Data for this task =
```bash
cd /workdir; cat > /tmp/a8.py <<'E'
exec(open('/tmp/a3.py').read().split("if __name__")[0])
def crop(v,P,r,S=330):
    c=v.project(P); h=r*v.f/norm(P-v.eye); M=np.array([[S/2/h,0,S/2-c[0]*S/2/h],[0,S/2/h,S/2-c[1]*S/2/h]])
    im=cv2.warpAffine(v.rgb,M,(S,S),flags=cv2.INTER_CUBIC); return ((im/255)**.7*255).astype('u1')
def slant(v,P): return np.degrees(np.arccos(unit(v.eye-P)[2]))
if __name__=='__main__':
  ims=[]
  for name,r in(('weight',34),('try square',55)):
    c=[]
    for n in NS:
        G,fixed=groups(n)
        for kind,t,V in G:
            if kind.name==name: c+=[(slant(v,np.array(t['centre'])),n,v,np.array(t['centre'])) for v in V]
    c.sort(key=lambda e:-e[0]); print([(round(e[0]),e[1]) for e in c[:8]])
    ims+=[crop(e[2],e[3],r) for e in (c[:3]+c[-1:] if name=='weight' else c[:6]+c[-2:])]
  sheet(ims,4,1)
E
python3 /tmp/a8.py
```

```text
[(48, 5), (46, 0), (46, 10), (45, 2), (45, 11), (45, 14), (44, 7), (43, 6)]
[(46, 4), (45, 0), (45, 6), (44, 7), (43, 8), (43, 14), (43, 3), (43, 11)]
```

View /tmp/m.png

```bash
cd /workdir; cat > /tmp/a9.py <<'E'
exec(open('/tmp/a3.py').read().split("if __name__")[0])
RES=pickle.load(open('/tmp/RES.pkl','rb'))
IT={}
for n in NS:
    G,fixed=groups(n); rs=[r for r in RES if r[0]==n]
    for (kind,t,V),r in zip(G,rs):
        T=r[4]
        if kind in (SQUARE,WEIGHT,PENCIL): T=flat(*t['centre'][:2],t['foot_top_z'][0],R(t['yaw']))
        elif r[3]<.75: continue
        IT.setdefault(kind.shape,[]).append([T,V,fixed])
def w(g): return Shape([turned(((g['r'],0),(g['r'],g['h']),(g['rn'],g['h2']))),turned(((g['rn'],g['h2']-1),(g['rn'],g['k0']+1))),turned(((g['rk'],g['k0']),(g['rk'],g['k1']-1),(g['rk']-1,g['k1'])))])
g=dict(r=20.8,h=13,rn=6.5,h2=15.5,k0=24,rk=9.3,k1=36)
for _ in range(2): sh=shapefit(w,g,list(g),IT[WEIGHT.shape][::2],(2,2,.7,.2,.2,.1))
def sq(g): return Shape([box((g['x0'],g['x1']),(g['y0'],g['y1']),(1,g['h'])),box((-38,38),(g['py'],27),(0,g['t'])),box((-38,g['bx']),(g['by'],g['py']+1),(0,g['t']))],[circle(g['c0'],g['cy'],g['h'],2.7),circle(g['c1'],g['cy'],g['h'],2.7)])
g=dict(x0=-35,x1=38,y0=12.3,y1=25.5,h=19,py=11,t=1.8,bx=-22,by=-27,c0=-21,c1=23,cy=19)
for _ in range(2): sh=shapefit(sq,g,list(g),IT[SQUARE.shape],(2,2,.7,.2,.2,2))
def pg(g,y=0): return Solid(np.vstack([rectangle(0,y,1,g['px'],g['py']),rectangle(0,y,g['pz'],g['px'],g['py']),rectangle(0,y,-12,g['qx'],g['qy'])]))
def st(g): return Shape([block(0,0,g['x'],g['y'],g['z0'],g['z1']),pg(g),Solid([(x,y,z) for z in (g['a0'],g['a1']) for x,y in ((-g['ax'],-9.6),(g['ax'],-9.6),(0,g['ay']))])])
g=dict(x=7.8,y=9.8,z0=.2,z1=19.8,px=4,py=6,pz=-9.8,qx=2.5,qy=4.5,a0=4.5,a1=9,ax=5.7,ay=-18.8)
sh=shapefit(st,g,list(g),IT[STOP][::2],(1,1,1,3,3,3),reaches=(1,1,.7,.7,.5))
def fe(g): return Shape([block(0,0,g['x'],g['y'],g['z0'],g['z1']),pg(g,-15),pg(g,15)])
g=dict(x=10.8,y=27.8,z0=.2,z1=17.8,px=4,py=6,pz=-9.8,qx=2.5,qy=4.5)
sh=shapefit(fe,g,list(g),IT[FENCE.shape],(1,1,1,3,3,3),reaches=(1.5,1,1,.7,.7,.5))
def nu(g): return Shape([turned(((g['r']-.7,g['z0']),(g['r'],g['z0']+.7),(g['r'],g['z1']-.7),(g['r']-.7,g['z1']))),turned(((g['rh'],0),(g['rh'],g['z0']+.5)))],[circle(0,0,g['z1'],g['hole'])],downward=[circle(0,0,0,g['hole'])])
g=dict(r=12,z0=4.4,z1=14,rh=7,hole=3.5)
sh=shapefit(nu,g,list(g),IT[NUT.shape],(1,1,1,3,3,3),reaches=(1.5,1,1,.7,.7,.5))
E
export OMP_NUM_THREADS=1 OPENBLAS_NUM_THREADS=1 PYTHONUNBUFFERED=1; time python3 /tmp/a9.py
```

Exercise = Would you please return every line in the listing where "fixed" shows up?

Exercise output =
        G,fixed=groups(n)
    G,fixed=groups(n); rs=[r for r in RES if r[0]==n]
        IT.setdefault(kind.shape,[]).append([T,V,fixed])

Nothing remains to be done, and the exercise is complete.